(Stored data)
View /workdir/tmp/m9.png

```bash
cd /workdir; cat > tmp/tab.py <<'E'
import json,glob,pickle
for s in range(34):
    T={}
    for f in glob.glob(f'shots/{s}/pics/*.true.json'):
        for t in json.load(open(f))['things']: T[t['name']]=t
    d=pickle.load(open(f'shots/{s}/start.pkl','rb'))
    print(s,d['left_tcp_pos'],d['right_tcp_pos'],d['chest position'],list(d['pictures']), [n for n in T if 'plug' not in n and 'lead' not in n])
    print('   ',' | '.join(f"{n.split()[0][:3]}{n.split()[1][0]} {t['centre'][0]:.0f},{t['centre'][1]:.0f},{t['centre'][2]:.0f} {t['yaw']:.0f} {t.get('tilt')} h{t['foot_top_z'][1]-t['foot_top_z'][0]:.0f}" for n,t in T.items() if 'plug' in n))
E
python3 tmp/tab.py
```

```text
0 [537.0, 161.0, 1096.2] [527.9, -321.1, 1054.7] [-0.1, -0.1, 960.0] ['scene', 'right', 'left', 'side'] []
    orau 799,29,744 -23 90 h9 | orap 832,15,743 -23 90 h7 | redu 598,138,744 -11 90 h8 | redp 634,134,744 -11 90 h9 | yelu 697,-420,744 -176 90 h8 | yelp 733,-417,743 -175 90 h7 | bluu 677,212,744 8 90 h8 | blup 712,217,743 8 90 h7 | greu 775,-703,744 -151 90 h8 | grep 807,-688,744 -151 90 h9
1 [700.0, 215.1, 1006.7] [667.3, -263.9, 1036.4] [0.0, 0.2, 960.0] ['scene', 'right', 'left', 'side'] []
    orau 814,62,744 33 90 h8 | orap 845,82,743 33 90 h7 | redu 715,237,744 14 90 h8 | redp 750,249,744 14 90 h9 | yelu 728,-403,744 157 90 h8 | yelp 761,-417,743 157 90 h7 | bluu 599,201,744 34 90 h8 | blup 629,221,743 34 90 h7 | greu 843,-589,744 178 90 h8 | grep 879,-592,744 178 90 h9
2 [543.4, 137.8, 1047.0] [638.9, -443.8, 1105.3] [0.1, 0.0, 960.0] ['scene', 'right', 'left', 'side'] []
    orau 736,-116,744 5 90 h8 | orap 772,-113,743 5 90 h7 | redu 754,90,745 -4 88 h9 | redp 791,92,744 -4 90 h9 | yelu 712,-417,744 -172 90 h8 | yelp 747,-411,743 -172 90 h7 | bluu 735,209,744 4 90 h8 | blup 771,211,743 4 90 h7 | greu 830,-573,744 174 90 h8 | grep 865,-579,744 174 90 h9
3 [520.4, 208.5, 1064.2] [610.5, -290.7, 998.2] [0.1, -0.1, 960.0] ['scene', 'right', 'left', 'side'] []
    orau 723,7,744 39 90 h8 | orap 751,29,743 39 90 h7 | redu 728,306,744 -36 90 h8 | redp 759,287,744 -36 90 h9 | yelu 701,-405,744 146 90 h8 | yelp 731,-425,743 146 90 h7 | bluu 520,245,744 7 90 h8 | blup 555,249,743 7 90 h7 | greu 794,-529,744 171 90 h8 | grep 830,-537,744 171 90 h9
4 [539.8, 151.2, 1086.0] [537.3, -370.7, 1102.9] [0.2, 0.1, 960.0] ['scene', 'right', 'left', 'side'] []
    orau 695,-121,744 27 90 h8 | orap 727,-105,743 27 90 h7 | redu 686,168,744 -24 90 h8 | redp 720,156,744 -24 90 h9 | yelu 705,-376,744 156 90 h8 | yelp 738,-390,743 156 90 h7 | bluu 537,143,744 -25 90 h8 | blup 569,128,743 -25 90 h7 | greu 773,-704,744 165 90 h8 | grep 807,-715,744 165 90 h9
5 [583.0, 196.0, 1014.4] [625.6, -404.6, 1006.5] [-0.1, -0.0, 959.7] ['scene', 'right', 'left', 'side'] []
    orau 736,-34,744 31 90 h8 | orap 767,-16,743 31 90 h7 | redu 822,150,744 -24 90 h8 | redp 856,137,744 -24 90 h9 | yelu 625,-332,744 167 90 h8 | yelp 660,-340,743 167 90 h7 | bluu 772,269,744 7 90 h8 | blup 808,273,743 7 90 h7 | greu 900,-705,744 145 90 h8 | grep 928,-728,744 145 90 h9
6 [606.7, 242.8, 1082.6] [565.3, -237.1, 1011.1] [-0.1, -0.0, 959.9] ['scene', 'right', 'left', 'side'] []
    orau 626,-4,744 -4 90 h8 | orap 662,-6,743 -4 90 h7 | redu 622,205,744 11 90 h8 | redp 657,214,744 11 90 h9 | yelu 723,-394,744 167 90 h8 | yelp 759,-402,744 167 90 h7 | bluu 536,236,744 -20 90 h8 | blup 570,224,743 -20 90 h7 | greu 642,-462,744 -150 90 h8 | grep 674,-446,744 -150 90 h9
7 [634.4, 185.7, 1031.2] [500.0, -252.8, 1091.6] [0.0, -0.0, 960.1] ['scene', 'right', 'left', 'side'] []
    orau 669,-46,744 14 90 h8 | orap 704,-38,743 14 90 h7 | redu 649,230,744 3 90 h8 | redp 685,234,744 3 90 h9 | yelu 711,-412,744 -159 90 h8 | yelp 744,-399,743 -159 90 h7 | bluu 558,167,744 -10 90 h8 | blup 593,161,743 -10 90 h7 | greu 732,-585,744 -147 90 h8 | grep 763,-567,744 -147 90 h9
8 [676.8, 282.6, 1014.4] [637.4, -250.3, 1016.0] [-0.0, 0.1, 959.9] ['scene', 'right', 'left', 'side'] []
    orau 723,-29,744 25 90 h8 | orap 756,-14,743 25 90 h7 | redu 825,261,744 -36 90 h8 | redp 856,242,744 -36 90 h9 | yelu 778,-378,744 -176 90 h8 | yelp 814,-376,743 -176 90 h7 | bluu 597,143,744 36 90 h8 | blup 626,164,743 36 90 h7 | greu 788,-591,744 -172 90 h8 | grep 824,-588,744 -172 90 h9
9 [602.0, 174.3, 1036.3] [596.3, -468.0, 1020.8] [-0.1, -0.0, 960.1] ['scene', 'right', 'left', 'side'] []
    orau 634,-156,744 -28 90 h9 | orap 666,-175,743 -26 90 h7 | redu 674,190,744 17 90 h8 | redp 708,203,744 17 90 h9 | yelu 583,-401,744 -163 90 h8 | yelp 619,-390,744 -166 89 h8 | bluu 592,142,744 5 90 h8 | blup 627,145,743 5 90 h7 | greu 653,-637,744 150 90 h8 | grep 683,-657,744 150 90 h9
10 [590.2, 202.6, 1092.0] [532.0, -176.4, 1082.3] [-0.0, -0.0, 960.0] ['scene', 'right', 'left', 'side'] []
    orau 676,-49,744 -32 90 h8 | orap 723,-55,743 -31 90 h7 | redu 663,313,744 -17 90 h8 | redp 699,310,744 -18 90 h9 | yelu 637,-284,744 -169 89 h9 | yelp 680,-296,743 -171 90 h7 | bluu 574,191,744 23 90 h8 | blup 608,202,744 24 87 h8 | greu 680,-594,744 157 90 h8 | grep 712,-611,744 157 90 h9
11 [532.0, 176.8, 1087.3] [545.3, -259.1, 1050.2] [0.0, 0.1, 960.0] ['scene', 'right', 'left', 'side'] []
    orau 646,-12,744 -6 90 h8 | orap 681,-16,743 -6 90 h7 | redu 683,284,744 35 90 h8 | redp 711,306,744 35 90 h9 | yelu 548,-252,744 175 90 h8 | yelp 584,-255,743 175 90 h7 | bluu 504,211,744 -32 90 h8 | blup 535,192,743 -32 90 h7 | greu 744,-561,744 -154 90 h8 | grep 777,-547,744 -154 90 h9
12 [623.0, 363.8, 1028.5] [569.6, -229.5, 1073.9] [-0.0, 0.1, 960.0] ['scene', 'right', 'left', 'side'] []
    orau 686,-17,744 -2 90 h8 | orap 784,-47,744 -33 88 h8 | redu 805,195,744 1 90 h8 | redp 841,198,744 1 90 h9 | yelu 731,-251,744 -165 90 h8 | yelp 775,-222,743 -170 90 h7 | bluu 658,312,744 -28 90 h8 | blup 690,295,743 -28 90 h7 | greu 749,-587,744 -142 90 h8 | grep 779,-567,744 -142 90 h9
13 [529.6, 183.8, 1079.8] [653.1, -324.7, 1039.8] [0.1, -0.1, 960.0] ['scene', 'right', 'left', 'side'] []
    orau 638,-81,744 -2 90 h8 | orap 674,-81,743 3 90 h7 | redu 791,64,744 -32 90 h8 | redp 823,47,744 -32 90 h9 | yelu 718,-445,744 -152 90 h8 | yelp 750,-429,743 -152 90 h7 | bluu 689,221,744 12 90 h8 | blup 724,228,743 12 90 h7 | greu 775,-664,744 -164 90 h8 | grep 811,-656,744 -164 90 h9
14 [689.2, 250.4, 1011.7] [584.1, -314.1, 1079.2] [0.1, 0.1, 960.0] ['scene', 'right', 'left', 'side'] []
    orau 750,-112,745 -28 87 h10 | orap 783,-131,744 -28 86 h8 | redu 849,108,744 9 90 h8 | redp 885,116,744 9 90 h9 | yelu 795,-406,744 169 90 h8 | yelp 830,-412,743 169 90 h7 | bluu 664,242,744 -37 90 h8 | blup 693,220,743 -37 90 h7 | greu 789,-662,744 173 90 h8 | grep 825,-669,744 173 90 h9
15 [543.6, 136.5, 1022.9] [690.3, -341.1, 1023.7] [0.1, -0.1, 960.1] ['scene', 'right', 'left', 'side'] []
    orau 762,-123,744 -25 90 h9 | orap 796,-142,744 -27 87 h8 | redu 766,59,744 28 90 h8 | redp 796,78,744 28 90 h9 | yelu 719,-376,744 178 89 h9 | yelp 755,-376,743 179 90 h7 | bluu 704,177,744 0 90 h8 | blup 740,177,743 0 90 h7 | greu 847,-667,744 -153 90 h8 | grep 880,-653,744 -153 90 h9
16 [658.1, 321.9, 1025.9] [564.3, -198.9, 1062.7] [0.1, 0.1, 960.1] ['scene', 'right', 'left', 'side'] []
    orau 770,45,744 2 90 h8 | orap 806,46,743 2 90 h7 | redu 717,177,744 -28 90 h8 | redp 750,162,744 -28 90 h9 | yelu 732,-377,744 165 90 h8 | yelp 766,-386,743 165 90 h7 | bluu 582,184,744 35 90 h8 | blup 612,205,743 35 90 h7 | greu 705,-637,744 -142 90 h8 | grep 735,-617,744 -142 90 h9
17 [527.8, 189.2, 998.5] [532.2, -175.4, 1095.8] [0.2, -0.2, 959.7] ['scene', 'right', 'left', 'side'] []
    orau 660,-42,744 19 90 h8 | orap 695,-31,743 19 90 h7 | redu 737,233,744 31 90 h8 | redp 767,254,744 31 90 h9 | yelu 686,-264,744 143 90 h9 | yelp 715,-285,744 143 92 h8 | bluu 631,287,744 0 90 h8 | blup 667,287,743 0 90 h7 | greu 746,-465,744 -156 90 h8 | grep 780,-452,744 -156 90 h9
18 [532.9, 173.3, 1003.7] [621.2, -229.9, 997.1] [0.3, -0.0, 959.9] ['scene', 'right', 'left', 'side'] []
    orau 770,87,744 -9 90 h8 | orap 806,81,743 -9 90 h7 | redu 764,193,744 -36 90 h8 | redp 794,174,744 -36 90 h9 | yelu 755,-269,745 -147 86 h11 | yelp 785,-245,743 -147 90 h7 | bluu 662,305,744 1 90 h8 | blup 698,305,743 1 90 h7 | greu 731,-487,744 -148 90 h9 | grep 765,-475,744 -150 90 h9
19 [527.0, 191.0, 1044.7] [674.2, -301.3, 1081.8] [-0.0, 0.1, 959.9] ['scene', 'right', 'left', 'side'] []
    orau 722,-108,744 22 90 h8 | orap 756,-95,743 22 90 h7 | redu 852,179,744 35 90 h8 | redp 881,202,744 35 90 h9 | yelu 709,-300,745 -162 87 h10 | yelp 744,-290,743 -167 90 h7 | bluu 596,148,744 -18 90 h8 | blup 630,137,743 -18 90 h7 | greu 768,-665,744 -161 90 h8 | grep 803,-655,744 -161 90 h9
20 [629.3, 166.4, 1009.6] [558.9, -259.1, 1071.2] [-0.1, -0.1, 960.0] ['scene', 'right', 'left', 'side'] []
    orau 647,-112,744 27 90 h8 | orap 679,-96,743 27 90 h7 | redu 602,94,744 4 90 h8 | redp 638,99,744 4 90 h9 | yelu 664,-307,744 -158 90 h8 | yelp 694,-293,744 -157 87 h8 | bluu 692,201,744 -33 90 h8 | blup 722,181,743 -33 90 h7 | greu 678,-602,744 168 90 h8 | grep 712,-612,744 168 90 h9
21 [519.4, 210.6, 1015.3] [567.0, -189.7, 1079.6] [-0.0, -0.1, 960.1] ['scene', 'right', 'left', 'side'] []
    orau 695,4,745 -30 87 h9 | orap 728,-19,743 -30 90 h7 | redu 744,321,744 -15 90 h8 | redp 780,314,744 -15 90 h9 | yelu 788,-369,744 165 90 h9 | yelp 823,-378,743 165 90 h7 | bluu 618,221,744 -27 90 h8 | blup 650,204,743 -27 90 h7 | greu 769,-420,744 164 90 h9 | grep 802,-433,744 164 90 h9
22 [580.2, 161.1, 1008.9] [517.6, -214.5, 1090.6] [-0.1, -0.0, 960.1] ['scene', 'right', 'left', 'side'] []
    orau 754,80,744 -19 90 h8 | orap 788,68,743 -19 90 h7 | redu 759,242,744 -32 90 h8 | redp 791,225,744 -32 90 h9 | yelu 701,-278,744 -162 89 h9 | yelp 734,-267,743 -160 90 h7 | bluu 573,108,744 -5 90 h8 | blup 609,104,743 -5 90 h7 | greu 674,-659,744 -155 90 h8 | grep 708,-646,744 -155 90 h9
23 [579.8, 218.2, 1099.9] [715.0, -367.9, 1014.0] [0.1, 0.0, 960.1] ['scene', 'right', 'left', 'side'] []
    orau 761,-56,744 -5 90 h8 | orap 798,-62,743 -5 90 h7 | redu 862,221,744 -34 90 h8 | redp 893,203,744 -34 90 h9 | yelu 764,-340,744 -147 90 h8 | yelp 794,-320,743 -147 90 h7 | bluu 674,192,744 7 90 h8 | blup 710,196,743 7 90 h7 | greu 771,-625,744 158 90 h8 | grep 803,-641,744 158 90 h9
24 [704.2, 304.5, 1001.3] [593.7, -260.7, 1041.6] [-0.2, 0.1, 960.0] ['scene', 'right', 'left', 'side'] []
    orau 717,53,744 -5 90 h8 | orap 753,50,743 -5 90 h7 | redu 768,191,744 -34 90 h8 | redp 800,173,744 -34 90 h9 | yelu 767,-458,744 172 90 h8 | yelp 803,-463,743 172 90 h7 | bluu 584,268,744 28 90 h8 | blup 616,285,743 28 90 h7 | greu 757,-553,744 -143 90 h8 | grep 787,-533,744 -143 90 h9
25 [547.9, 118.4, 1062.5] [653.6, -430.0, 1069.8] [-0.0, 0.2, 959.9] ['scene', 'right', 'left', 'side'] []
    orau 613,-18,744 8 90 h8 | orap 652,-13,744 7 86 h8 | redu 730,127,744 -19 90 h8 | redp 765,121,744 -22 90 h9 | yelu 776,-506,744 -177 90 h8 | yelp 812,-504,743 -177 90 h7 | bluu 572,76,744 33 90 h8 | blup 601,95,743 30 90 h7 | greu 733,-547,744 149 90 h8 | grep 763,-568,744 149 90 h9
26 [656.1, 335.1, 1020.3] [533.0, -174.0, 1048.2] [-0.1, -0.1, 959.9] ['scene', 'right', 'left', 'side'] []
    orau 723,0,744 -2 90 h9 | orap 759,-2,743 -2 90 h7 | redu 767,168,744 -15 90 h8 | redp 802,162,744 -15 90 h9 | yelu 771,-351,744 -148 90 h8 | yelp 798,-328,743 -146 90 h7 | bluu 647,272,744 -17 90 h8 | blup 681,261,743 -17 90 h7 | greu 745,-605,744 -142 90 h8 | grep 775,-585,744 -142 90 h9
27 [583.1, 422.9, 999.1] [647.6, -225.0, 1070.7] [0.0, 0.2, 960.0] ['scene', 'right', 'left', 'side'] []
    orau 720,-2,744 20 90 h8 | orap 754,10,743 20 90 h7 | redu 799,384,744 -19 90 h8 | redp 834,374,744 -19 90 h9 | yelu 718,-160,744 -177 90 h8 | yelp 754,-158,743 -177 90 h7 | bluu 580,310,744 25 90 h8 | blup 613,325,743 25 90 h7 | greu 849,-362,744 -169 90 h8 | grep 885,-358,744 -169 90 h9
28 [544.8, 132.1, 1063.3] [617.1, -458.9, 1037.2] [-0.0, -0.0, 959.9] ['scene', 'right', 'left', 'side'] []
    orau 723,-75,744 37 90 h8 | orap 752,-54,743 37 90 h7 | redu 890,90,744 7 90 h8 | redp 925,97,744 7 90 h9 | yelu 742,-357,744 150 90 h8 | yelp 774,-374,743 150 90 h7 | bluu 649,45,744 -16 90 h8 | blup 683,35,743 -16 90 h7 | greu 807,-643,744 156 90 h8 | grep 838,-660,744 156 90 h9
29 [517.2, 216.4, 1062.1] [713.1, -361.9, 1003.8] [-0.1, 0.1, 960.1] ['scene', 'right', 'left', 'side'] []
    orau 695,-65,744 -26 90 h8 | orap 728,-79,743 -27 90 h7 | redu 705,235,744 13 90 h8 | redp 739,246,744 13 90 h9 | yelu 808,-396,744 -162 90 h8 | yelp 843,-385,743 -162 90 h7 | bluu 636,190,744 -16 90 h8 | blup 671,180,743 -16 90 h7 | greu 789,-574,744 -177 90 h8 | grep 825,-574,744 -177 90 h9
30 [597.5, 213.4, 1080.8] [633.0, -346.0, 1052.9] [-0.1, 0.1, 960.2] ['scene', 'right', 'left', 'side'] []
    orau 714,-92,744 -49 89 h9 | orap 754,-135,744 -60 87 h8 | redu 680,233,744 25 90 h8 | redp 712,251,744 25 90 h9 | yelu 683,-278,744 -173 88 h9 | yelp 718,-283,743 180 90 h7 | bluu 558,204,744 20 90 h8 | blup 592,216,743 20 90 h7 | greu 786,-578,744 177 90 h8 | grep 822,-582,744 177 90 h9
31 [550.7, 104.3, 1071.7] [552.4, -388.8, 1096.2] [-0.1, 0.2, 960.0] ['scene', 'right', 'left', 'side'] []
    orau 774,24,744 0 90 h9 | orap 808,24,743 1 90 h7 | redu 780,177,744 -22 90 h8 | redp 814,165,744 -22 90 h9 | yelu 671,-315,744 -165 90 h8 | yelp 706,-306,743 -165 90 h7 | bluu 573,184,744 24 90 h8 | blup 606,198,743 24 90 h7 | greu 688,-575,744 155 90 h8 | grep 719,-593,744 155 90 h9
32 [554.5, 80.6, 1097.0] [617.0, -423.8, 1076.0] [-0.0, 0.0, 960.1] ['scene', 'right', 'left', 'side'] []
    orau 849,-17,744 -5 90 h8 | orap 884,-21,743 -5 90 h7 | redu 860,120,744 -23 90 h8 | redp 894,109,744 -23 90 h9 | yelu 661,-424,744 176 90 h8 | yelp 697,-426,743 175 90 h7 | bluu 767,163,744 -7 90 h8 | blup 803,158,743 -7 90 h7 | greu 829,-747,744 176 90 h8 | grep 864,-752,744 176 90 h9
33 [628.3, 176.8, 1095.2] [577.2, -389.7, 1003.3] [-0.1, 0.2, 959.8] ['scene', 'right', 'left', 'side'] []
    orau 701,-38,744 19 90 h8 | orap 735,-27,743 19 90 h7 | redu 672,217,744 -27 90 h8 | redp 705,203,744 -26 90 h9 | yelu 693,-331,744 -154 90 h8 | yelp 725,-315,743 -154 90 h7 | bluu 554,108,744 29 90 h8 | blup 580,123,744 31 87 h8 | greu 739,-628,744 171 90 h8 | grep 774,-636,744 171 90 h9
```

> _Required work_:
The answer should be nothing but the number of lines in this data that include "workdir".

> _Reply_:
2